Rapidamente afastou esses pensamentos, temendo desrespeitar os deuses. Pegou o fósforo, acendeu a chama, e, conforme instruída, inclinou-se para atear fogo ao capim. Apagou o fósforo e, diante do fogo crescente, deixou que a fé preenchesse seu coração.
Lá fora, ao verem a fumaça escapar da caverna, os outros se alarmaram e Sun Ping quis verificar, mas Eurico advertiu:
— Não perturbem, silêncio!
Foram obrigados a esperar.
Cheng Shanping aproximou-se de Eurico, desembainhando a espada, pronto para agir caso algo acontecesse a Tércia Azul, e garantir que Eurico pagasse caro por isso.
Dentro da caverna, Tércia Azul, ajoelhada diante do fogo, controlava a respiração para evitar a fumaça, mantendo a devoção.

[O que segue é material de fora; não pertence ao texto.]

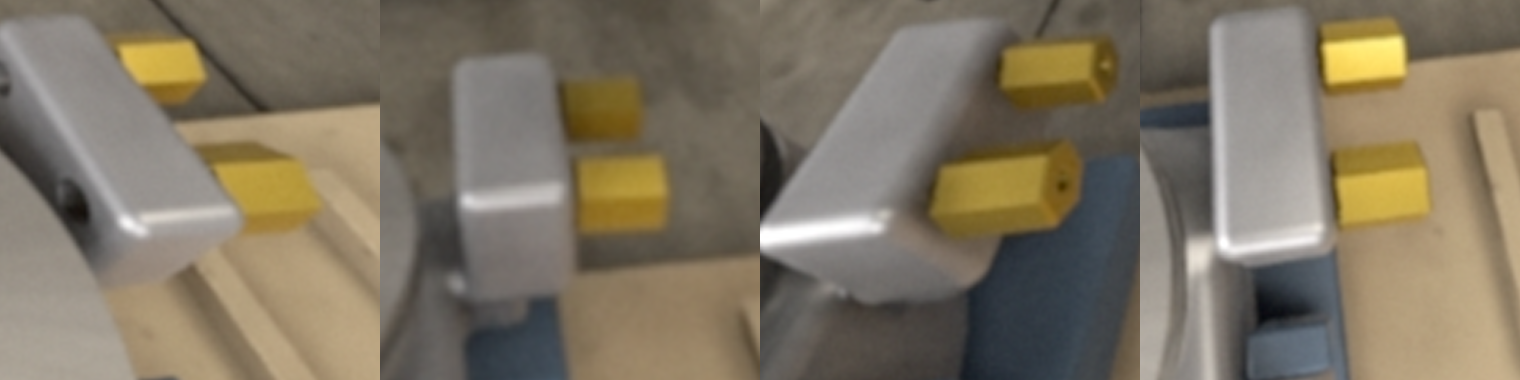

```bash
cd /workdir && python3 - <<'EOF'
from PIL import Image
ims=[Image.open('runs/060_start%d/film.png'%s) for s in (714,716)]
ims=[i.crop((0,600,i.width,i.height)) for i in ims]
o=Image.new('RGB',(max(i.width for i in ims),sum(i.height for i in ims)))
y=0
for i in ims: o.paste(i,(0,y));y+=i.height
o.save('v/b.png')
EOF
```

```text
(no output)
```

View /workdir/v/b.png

Talvez fosse impressão, mas sentiu como se, entre a fumaça, um par de olhos invisíveis a observasse. Os pelos se eriçaram, e o temor a fez focar ainda mais na fé.
O capim queimou depressa; as chamas logo se transformaram em brasas vivas.
Sem material para queimar, as brasas escureceram rapidamente. Sem tempo para hesitar, Tércia Azul orou, perguntando aos deuses se o veneno do marido seria dissipado, ansiando por uma resposta.
Lembrou-se do tal ‘livro sem palavras’; nunca fizera isso antes e não sabia em qual parte do corpo escrever. Mostrou a palma da mão, a mais prática, e, sem saber se deveria repetir as palavras, escreveu de modo solene, traço por traço, com o dedo, as palavras “Está bem?”, confiando que elas representassem todos os seus anseios.
As cinzas foram perdendo o brilho, restando apenas um leve vermelho. Tércia Azul não sabia se podia fazer mais perguntas aos deuses.
O problema era que, até então, não obtivera resposta alguma. Ainda assim, não ousava perder a paciência e, mesmo envolta em fumaça, aguardava com devoção.
Sentado no centro do círculo de talismãs, Eurico observava a fumaça dissipando-se na entrada da caverna, imaginando Tércia Azul lá dentro, prendendo a respiração enquanto se ajoelhava na fumaça. Um sorriso frio lhe escapou: finalmente conseguira descontar um pouco da raiva de ter sido ferido.
Mas aquele ajuste de contas não estava terminado. Lançou um olhar furtivo a Cheng Shanping.
Quando a fumaça praticamente se dissipou, e as brasas se apagaram, Tércia Azul assumiu um semblante sombrio. Não sentira resposta alguma dos deuses e concluiu que fora enganada.
Colocou novamente o véu, apanhou o chapéu e, de pé, saiu rapidamente da caverna.
Com a fumaça ainda pairando no ar, sua silhueta surgiu à entrada, e ela lançou um olhar gélido a Eurico, sentada de pernas cruzadas, cerrando os dentes de raiva.
Bastou-lhe ver metade do rosto dela sob o chapéu para saber que a deixara furiosa. Como seria possível que ela tivesse obtido sucesso na comunicação com os deuses? Ele sabia que não, pois tudo aquilo era uma invenção para enganá-la. Se realmente tivesse esse poder, sua vida não estaria naquele ponto.
Sun Ping e os outros perceberam a irritação de Tércia Azul.
Antes que ela explodisse, Eurico, atento, levantou-se e se aproximou. Vendo os outros se achegando, fez sinal para que não se aproximassem, obrigando-os a esperar.
Aproximou-se sozinho de Tércia Azul e, tomando a palavra, disse:
— Parece que algo a incomodou.
Desviou-se rapidamente e entrou na caverna.
Tércia Azul virou-se friamente e entrou atrás dele.
Diante das cinzas, Eurico ajoelhou-se sobre um joelho.
Ela permaneceu de pé às suas costas, fria:
— Teve coragem de zombar de mim?
— Então você não sentiu o sinal dos deuses — suspirou Eurico e, inclinando-se, enfiou a mão nas cinzas e procurou.
Ela estava pronta para ameaçá-lo, até para castigá-lo ali mesmo, mas ao ver o que ele fazia, conteve-se, observando com frieza.
Eurico, então, ajoelhou-se com ambos os joelhos e, com as mãos, afastou as cinzas para os lados.
Ao chegar ao fundo, soprou levemente e, entre as cinzas, surgiram, gravados no chão, dois caracteres: “Está bem?”.